We defined a healthy lifestyle as one associated with normal BMI (18.5-23.9 kg/m2), no smoking, no alcohol consumption, a moderate level of physical activity (2-3 quartiles of MET), and healthy diets (lowest quartile score in meat dietary pattern). The lifestyle index scores ranged from 0 to 5, with lower scores indicating higher adherence to healthy lifestyle. Alternatively, a weighted lifestyle score was then derived by using the percentage of the β coefficient to the sum of the β coefficients of each lifestyle factor in the Cox proportional hazards regression model, with all 5 lifestyle factors and adjustment for age, sex, education, household income, and total energy intake, and the first 10 principal components of ancestry and hyperuricemia as an outcome. The weighted lifestyle score ranged from 0 to 100 and was categorized as healthy (quartile 1) and unhealthy (quartile 2-4).
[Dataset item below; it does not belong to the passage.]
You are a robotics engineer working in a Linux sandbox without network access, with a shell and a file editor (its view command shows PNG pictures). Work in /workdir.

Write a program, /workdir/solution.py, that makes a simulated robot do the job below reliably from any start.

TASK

Illumina Asian Screening Array was used to genotype genomic DNA samples isolated from peripheral blood leukocytes; eventually, we identified the genotypes of 743,722 SNPs from 3778 participants. After stringent quality control filtering, we excluded: 1) individual call rate <98%; 2) SNP genotype call rates with <98% completeness; 3) minor allele frequency <1%; 4) Hardy–Weinberg equilibrium tests with value of P <1 × 10−6; 5) a mismatch between genetic and reported sex; 6) duplication of genetic data; 7) extremely low or high heterozygosity (>3 standard deviations from the mean); 8) SNPs in sex chromosomes or mitochondrial DNA.
A total of 468,600 SNPs in 3675 participants with an overall call rate of 99.8% were included.
The software IMPUTE with the 1000GP_Phase3 data (v2.3.2) (1,000 Genomes haplotypes – Phase 3, October 2014) as reference panel was used for imputing the genotype data following pre-phasing using SHAPEIT v2.12.
Polygenic risk scores (PRS) were created following an additive model for hyperuricemia. For each individual, PRS was calculated across selected SNPs by summing the number of risk alleles after multiplication with the effect sizes of the SNPs on disease. Effect sizes of SNP–disease associations were based on previously published genome-wide association studies,
SNPs were excluded if they were missing in TCLSIH data. Independent SNPs were selected by using the linkage disequilibrium clumping procedure (at r2 <0.2, 500 Kb apart) implemented in PLINK version 1.9, and the best-fit P-value threshold was identified by using PRSice version 2.3.5
(Supplementary Figure 1). Finally, 4432 SNPs were included (details of the SNPs were presented in Supplementary Table 2). PRS categorized into low (quartile 1) and high (quartile 2-4).
Supplementary Figure 1Best-fit P value threshold selection.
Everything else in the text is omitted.